L’antello, databile fra 1540 e 1542, appartiene alla vetrata dell'”Apocalisse”, decorante il grande finestrone centrale dell’abside del Duomo, particolarmente riconoscibile anche dall’esterno perché connotato al centro dalla “raza”, il sole raggiante emblema dei Visconti.
Avviata nel 1417 e terminata nella seconda metà del Cinquecento, la vetrata narra episodi tratti dall’Apocalisse di san Giovanni evangelista, unico libro profetico del Nuovo Testamento che contiene misteriose rivelazioni sui destini ultimi dell’umanità e del mondo.
In particolare, l’antello di cui sopra è stato rimosso dalla Cattedrale per ragioni conservative, e negli anni Cinquanta è entrato a far parte della collezione del Museo, dove si trova tuttora nella sala dedicata all’arte vetraria del Duomo (n. 9).
L’opera rappresenta la “Donna dell’Apocalisse nel deserto”: figura enigmatica, è stata riconosciuta di volta in volta come la Vergine Maria oppure come la personificazione della Chiesa o di Israele.
Nell’antello essa è appunto raffigurata nel deserto, dove è fuggita dopo aver salvato il Figlio dal drago a sette teste, comunemente identificato con Satana. Secondo l’Apocalisse di Giovanni, nel deserto Dio aveva preparato un rifugio per la Donna affinché vi fosse nutrita per 1260 giorni.
La Donna, con la chioma circondata da stelle e le mani giunte, si trova in piedi sulla sinistra, davanti a tre animali (un serpente, una tartaruga e un rospo).
Dietro di lei, un angelo in volo è colto nel gesto di cingerle le spalle con un manto, e più in alto ancora una seconda figura angelica si dirige verso destra.
La scena è ambientata in un’oasi verdeggiante con un albero sulla sinistra, mentre il cielo appare azzurro in alto e striato da nubi inferiormente; ancora più in basso si intravede, in lontananza, una chiesa con campanile.
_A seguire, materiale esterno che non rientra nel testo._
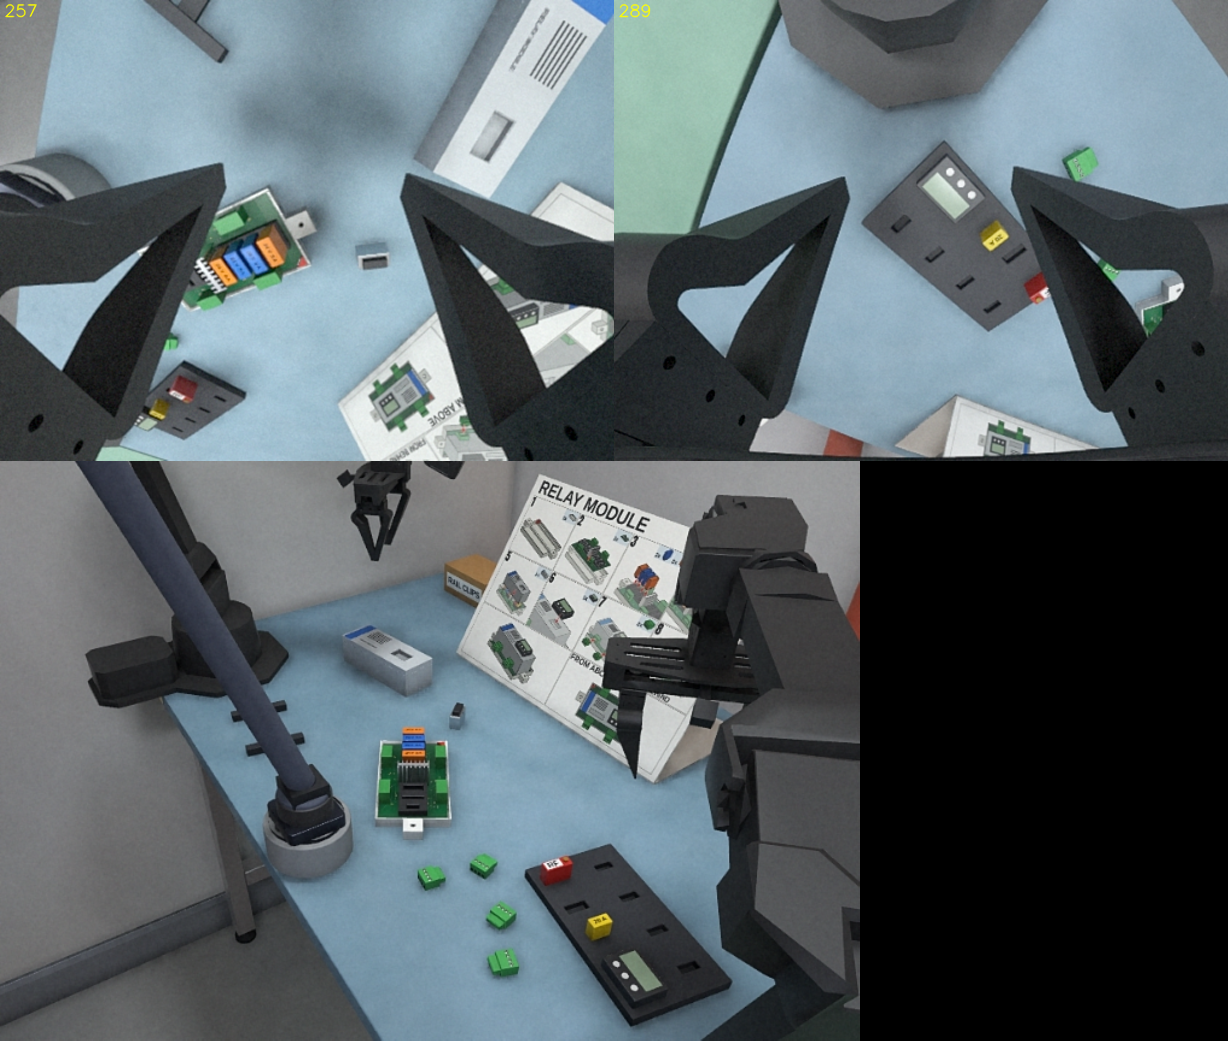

Gli studi più recenti attribuiscono il cartone preparatorio dell’antello a un ignoto maestro fiammingo e la sua esecuzione al vetraio Stefano Bergognone dal Furno, anche lui proveniente dalle Fiandre: le parti originali (le vesti degli angeli, gli animali e parte della vegetazione) risaltano per l’intensa luminosità dei colori, soprattutto i verdi, mentre quelle sostituite nell’Ottocento appaiono meno vivide.